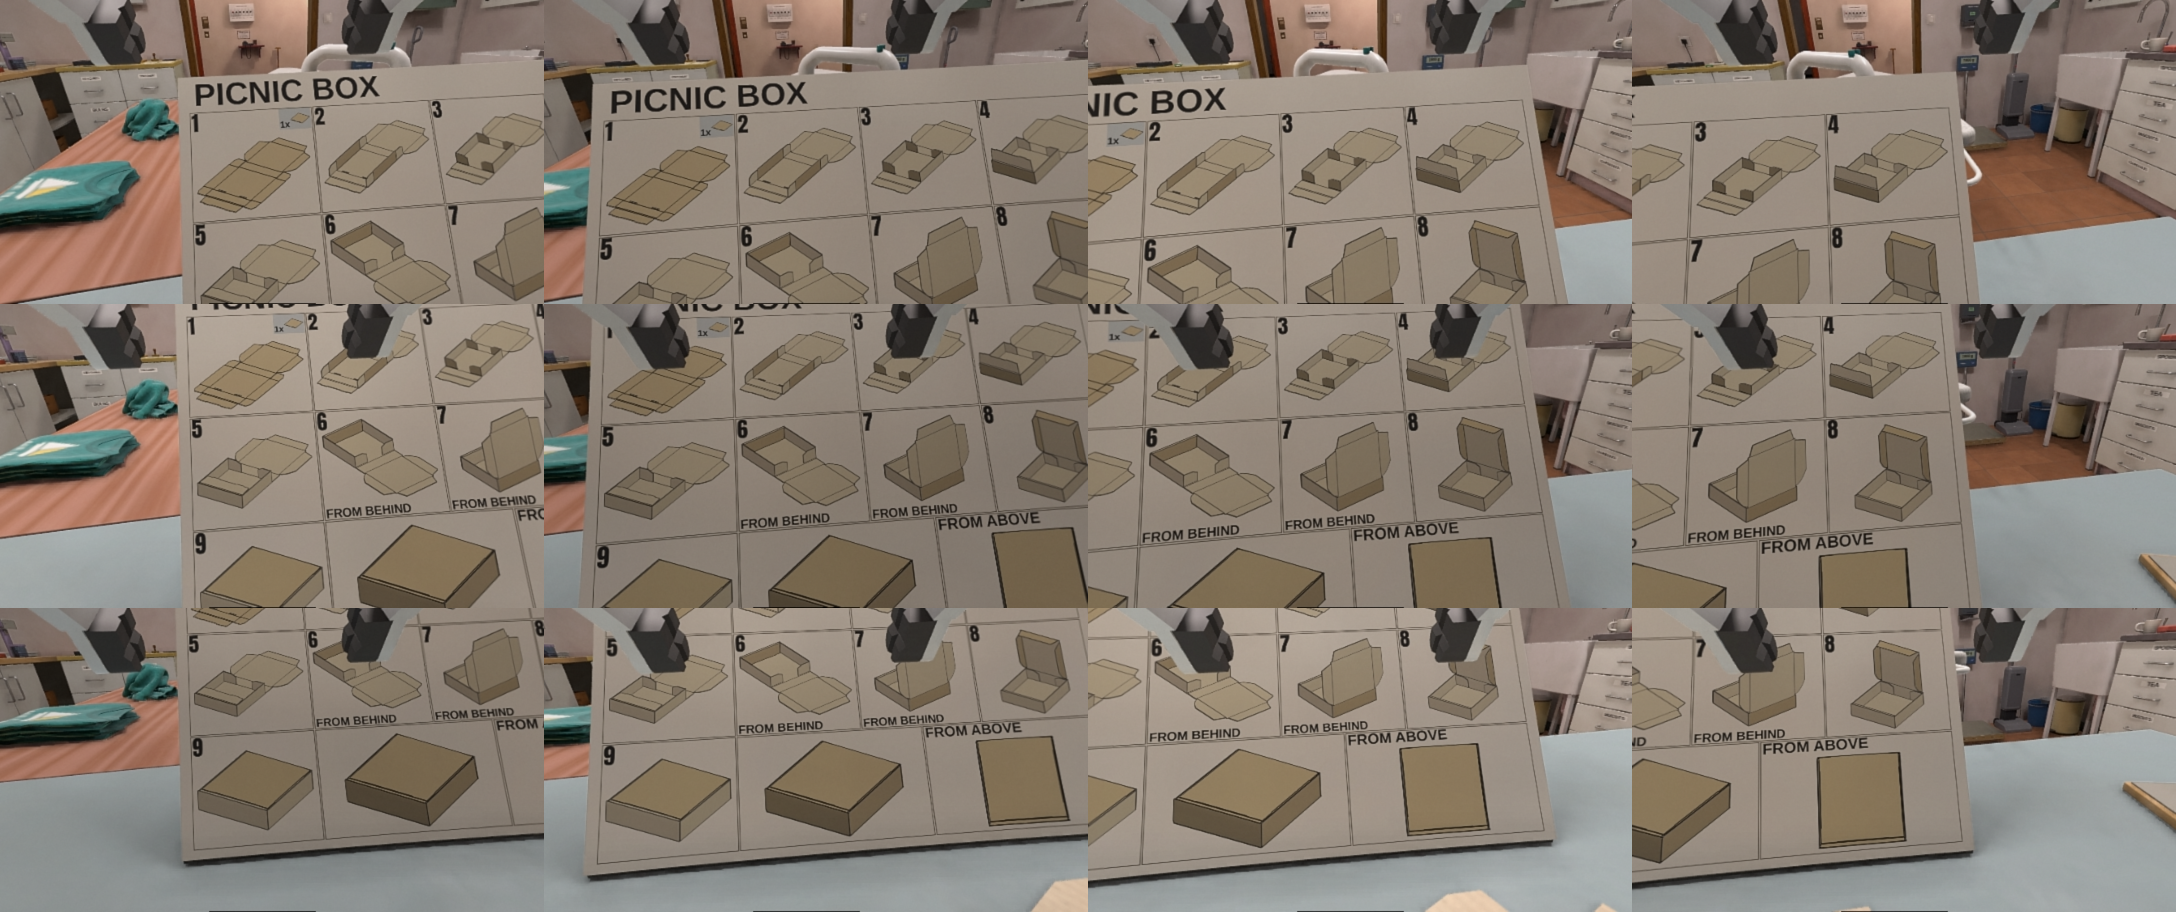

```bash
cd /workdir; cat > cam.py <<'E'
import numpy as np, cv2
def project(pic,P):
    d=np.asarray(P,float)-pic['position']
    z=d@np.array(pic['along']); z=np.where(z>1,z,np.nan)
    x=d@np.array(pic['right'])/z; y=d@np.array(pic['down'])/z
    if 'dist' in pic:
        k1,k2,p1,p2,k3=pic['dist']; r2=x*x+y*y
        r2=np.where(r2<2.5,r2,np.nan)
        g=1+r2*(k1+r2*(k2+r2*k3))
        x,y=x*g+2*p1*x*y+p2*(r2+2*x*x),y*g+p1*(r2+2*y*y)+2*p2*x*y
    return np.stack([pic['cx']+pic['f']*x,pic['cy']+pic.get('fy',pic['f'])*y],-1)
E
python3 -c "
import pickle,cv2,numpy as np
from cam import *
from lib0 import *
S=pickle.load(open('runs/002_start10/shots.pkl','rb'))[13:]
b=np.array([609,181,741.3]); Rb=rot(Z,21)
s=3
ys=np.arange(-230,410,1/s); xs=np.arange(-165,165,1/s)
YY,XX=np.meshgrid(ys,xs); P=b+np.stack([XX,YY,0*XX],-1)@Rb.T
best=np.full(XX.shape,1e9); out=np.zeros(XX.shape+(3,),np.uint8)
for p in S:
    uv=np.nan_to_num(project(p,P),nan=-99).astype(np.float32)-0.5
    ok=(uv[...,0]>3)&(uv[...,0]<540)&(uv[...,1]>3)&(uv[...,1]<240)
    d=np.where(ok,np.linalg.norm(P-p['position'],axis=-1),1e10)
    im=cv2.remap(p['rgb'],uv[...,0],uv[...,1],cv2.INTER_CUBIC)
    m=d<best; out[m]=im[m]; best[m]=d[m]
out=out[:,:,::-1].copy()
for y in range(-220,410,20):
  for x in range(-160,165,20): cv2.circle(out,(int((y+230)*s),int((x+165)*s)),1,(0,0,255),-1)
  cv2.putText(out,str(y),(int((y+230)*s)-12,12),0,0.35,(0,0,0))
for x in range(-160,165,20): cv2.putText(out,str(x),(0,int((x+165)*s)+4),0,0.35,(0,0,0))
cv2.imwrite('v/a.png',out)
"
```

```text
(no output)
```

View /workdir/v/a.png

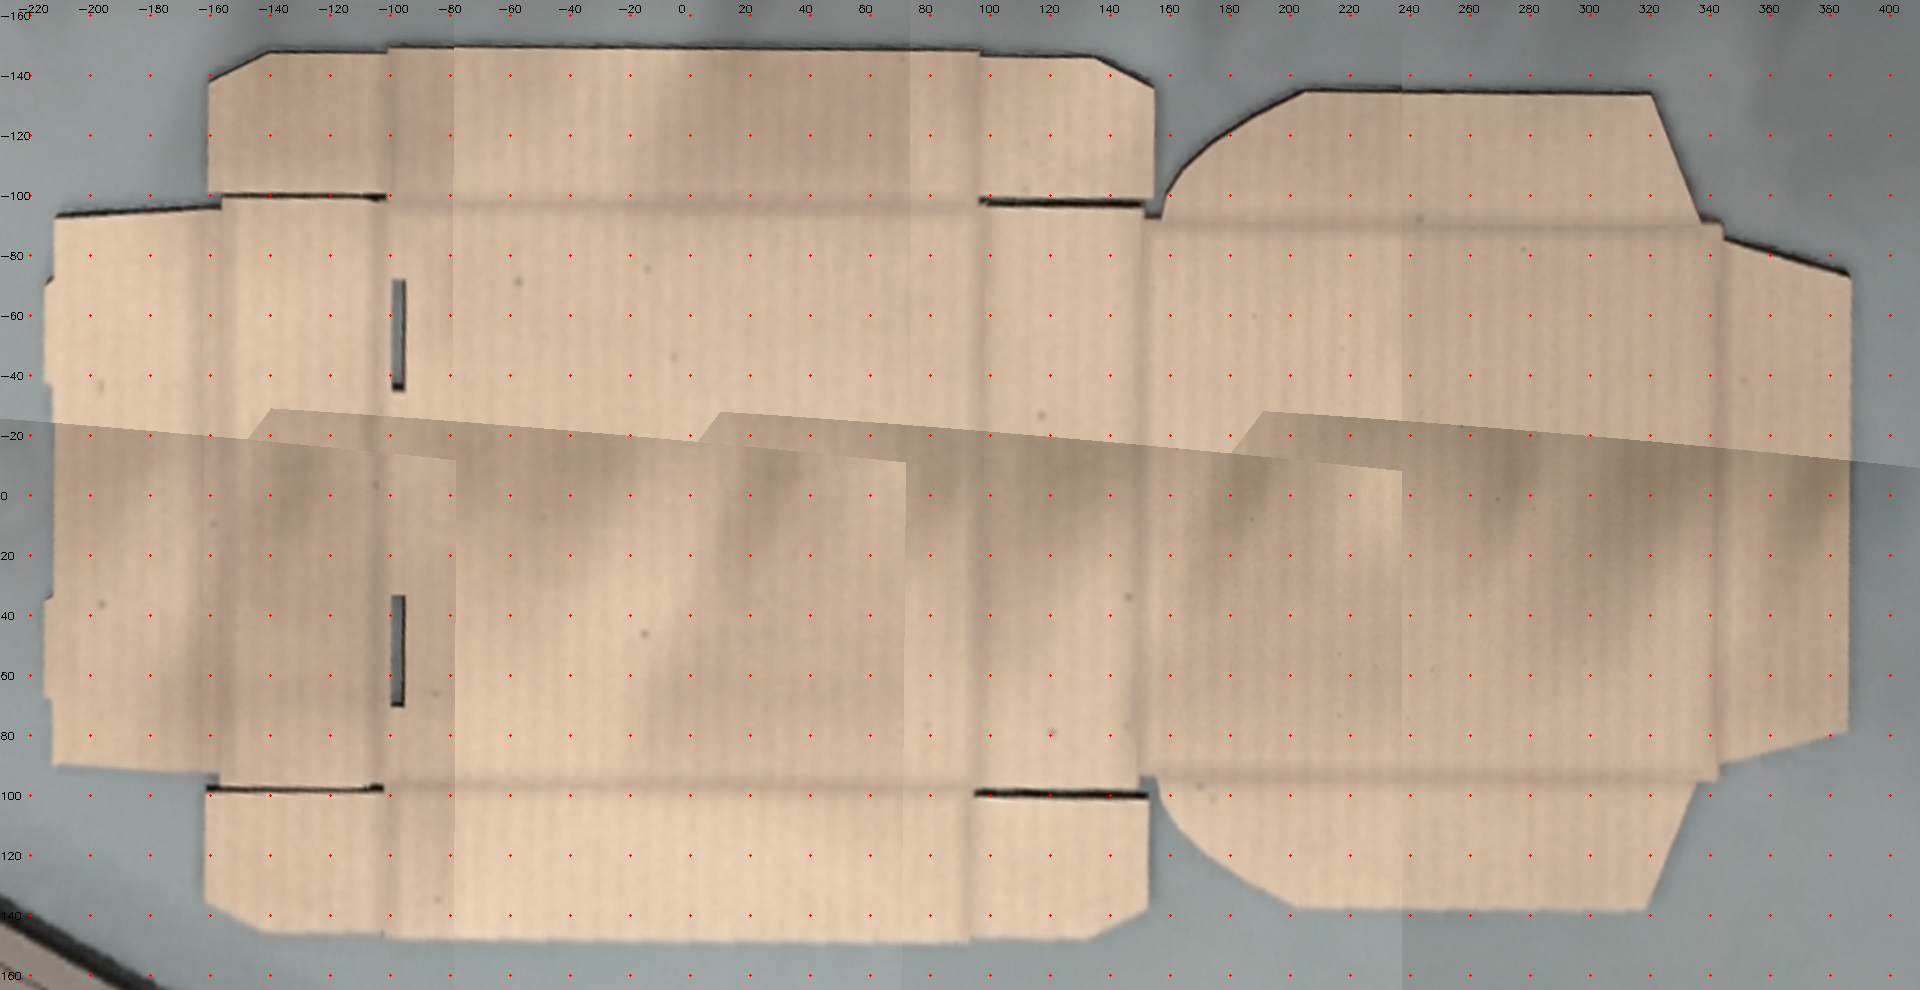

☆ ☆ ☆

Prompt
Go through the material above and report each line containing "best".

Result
best=np.full(XX.shape,1e9); out=np.zeros(XX.shape+(3,),np.uint8)
    m=d<best; out[m]=im[m]; best[m]=d[m]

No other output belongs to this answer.